Non-payment of tax debt in Turkey exposes not only the company but also its legal representatives, managers, and shareholders to significant financial and legal risks. Therefore, obtaining detailed legal counsel in Turkey regarding the company’s tax debt liability, collection mechanisms, and legal consequences is critically important to minimize potential risks.
DO LEGAL REPRESENTATIVES HAVE THE RIGHT TO OBJECT TO TAX LIABILITY IN TURKEY?
For corporations in Turkey, tax debts that cannot be collected from the company may be directed to the personal assets of legal representatives under AATUHK Article 35 (bis) and VUK Article 10.
However, this does not eliminate the legal representatives’ right to object to such liabilities.
1. Legal Basis for Objection
Legal representatives may file an objection in Turkey against payment orders issued to them. It should be emphasized that objections to payment orders directed at legal representatives are not made to the tax office. For the objection to be legally valid, a lawsuit must be filed at the relevant tax court in Turkey within 7 days from the notification of the payment order.
Applications, objections, or petitions submitted to the tax office in Turkey have no legal validity. Therefore, to preserve the right to object, it is mandatory to file a lawsuit in the tax court in Turkey.
Valid grounds for objection include:
- The debt does not exist or has already been paid
- The debt is time-barred
- The individual does not hold the position of legal representative or was not in office during the relevant period
- No negligence or fault of the legal representative or senior manager in non-payment
2. Examination of Legal Representative Status
According to Supreme Court (Yargıtay) and Council of State (Danıştay) decisions, liability requires that the person has representation and binding authority. For example, an individual with only secondary signature authority may not be considered a legal representative. Furthermore, liability arises only if non-payment involves negligence or fault; mere holding of the position is insufficient. In the event of a potential dispute, obtaining the support of a commercial law attorney in Turkey to clearly define the duties of the statutory representative would be beneficial.

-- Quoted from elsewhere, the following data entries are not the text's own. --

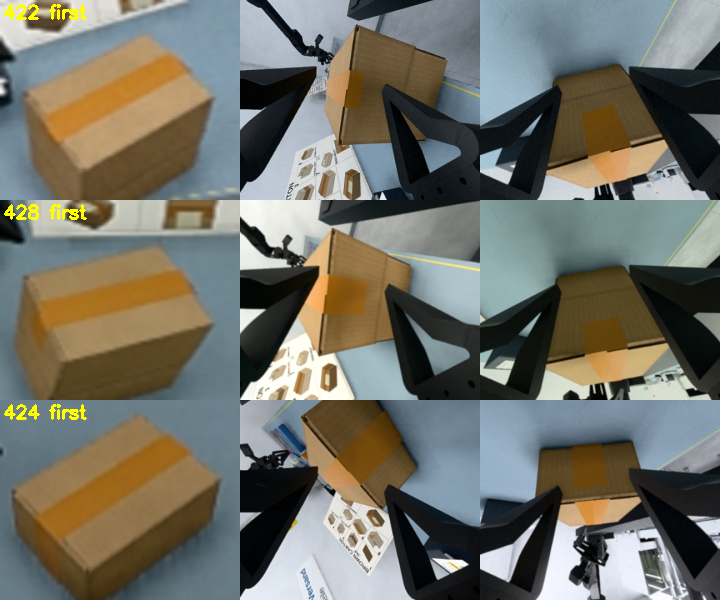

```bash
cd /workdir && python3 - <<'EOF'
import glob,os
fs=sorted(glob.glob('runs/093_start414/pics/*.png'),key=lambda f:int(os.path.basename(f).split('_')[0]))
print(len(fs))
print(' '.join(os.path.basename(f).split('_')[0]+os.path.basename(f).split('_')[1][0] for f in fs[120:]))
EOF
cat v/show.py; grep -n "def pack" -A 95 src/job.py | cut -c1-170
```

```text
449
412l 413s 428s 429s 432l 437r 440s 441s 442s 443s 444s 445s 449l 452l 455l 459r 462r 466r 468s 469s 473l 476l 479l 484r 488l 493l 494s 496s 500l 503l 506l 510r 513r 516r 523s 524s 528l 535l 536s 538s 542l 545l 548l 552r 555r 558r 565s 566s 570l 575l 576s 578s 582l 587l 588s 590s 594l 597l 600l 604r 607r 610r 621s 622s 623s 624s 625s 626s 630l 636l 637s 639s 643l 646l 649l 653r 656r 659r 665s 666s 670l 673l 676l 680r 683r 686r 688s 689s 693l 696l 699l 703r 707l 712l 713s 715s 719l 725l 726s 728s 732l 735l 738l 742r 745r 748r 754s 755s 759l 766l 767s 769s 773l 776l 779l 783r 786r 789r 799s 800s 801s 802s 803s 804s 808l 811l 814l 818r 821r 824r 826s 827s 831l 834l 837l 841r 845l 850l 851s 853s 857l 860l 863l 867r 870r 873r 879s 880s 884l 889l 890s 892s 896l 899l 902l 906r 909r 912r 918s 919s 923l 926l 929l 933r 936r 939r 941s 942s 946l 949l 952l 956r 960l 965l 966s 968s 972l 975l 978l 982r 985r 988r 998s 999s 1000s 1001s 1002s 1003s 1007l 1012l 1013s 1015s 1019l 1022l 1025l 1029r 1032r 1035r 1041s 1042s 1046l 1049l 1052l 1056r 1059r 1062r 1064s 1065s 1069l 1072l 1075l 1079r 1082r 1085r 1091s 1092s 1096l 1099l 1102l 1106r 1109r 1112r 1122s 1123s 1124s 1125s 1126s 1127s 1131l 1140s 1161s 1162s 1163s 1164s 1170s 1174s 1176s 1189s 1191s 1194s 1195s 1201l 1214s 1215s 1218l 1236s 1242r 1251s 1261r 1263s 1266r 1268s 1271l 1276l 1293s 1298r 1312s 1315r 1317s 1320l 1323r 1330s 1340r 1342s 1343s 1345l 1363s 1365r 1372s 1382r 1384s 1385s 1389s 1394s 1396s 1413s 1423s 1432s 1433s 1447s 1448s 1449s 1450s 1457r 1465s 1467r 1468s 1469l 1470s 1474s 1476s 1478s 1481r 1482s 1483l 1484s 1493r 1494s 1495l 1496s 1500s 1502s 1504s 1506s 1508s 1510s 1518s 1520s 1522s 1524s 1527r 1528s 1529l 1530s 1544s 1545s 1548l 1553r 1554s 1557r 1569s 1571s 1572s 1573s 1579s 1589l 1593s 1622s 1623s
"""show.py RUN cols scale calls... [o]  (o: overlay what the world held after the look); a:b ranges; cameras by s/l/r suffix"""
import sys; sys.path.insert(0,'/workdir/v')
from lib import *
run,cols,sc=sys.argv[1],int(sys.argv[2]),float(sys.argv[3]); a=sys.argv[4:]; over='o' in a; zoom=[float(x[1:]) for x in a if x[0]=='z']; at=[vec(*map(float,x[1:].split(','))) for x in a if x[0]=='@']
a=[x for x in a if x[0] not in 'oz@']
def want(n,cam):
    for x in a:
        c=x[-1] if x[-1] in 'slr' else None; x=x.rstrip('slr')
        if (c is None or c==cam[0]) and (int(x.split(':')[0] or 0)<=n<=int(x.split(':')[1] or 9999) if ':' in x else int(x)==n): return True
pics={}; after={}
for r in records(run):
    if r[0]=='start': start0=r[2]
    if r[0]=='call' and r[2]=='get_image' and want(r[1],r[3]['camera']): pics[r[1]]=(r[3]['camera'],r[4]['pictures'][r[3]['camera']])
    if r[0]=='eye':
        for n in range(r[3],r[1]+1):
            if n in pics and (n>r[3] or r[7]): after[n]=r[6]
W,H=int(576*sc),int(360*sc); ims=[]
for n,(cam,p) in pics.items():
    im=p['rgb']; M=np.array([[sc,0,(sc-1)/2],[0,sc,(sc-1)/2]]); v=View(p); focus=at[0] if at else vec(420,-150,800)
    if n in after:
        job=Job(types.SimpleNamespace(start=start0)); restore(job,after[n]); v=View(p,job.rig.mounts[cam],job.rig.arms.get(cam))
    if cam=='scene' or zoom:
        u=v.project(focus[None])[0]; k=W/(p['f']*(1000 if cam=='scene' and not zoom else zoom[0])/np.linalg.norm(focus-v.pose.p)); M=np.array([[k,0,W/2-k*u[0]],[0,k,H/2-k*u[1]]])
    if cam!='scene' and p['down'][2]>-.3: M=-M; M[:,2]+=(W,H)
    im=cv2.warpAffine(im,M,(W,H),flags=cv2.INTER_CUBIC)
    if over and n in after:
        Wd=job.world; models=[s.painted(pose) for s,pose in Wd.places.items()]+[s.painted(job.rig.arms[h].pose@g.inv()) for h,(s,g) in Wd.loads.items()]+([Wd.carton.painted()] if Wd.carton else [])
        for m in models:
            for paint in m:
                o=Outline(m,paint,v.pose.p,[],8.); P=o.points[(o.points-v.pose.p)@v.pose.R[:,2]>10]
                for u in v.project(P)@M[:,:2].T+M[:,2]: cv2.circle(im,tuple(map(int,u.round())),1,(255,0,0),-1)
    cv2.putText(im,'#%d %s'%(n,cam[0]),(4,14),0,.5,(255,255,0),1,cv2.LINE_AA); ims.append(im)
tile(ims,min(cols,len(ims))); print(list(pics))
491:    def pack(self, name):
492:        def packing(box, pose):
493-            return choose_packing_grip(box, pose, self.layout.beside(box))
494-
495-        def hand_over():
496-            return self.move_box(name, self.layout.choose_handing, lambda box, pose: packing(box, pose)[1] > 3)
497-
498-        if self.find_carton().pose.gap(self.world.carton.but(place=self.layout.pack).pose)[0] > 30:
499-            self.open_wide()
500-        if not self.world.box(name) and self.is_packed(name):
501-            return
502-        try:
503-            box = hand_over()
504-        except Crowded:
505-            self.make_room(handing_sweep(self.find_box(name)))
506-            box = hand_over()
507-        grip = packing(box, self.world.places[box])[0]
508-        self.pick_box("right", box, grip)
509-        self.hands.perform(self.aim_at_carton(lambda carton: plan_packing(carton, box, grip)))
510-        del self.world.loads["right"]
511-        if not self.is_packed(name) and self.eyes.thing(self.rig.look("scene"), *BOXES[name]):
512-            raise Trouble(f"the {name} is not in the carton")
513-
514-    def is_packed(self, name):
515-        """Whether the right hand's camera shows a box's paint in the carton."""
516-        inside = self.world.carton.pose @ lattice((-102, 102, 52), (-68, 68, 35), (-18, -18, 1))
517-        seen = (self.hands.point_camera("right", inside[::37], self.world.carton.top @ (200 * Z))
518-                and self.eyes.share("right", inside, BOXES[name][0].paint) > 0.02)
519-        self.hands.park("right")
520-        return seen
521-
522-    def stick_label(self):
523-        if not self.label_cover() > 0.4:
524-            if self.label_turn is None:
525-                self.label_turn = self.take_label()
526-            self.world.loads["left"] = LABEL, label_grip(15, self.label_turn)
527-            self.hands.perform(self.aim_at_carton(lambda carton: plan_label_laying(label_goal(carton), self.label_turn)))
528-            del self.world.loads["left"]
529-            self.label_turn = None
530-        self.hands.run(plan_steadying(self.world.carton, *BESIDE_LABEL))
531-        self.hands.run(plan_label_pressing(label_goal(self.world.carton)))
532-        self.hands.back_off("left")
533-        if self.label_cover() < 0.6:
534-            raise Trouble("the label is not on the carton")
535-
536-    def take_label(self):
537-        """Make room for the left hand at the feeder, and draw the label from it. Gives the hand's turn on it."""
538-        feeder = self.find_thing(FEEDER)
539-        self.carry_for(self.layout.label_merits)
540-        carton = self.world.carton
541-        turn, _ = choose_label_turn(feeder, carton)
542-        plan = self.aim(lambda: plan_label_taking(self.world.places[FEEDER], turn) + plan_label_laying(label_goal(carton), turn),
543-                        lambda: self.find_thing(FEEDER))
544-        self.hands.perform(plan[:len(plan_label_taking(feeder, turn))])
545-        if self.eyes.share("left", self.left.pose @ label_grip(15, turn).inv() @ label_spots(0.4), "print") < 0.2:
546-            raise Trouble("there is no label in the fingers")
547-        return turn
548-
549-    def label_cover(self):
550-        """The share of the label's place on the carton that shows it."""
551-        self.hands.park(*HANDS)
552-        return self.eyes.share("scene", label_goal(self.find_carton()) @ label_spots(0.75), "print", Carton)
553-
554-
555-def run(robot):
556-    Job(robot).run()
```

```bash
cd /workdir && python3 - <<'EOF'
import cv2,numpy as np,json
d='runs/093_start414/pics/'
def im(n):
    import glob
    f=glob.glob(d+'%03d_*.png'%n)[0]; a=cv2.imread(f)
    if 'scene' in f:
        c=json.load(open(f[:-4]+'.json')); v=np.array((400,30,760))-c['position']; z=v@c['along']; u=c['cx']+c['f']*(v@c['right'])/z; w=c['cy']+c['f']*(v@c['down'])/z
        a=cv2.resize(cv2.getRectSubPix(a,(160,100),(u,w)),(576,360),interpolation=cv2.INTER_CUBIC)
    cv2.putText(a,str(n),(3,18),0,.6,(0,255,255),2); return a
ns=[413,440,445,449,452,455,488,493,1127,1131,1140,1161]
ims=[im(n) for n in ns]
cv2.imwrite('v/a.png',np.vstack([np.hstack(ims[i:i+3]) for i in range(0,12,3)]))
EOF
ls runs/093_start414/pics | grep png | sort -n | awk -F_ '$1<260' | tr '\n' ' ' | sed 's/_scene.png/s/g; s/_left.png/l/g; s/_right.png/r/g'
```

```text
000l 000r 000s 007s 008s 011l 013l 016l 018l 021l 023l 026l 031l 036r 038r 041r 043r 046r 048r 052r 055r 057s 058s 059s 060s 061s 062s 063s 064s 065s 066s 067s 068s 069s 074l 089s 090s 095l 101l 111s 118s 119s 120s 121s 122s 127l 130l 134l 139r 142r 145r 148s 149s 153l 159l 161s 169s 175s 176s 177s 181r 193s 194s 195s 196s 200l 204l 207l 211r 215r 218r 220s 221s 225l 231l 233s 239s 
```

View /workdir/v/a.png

3. Consequences of Objecting to Tax Liability
Objections filed by legal representatives can result in:
- Suspension of collection (if the court grants a precautionary measure)
- Exoneration, if it is proven that the debt does not pertain to the company/period or that the representative acted without fault
The right of objection protects the legal representatives’ right to defense and prevents arbitrary application of tax authority powers. In particular, the requirement of fault or negligence ensures that legal representatives are not automatically held personally liable solely by virtue of their office.